There are many different types of insurance plans in existence today. Most employers are more familiar with a POS, a PPO, an HMO and HRA. HSAs however, are increasing in popularity as we move towards a culture of consumer driven health care. The type of plan with the most growth since inception and still the most confusing to use is the HSA plan.
What is an HSA?
Health Savings Accounts (HSAs) were created in 2003 so that individuals covered by high-deductible health plans could receive tax-preferred treatment of money saved for medical expenses.1 HSAs are personal savings accounts, in which the money in them is used to pay for health care expenses. The unique benefit is you own and control the money in your health savings account and how you want to use it for your medical care. The money you put away each year is yours and will not be taken away in the event you leave your employer.
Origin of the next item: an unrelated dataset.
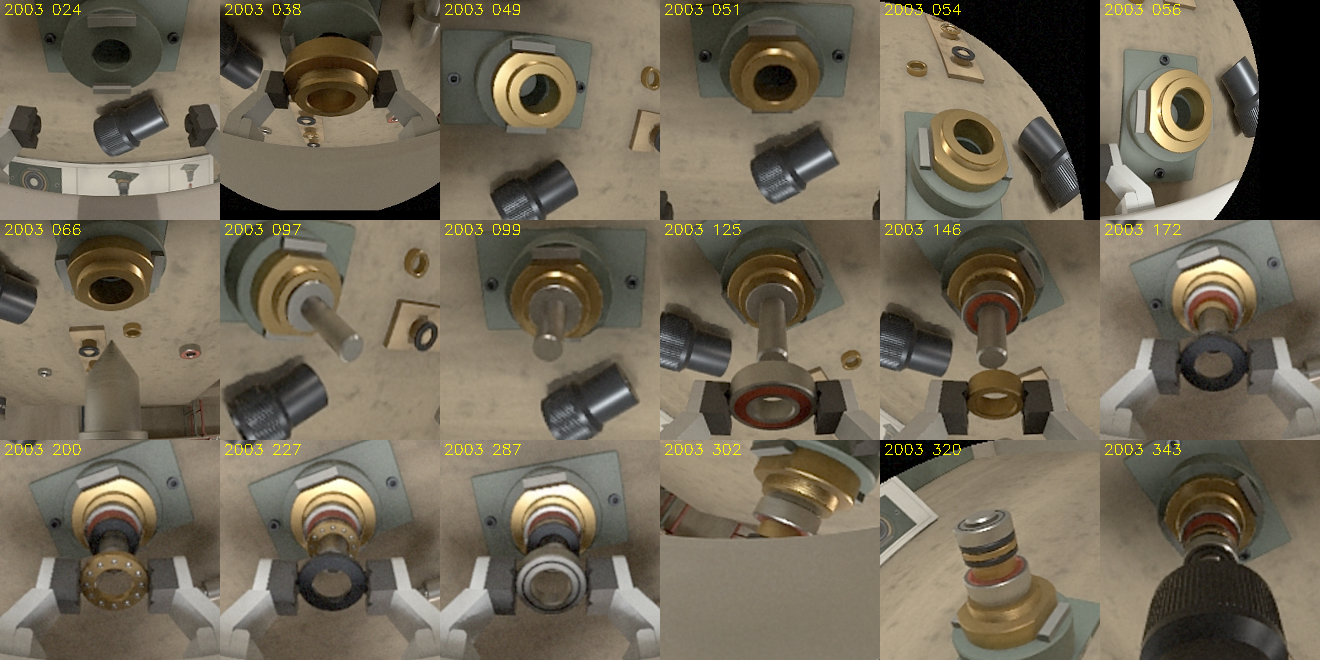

Each year the IRS sets limits on the amount you can save as well as the limit of the deductible. For 2014 the annual limitation on deductions for an individual with self-only coverage under a high deductible health plan is $3,300. For calendar year 2014, the annual limitation on deductions for an individual with family coverage under a high deductible health plan is $6,550. Also for 2014 the deductible limit is $1,250 for self-only coverage or $2,500 for family coverage and the annual out-of-pocket expenses (deductibles, co-payments, and other amounts, but not premiums) cannot exceed $6,350 for self-only coverage or $12,700 for family coverage.2
Why chose this type of plan over the others available? Some of the advantages to HSAs are:
- Costs less than more traditional co-pay plans (this is because of the high-deductible).
- Saved money can be used to meet your deductible dollars.
- NEVER taxed when used for qualified medical expenses.
- Rolls over year after year — no “use it or lose it”.
- Portable, goes with you wherever you go.
- HSAs work with physician and provider networks as they provide discounts on health care. The discounts apply to all care — even prior to meeting the health insurance deductible.
- Preventive or wellness procedures such as annual physicals and mammograms are not subject to the deductible and are covered right away.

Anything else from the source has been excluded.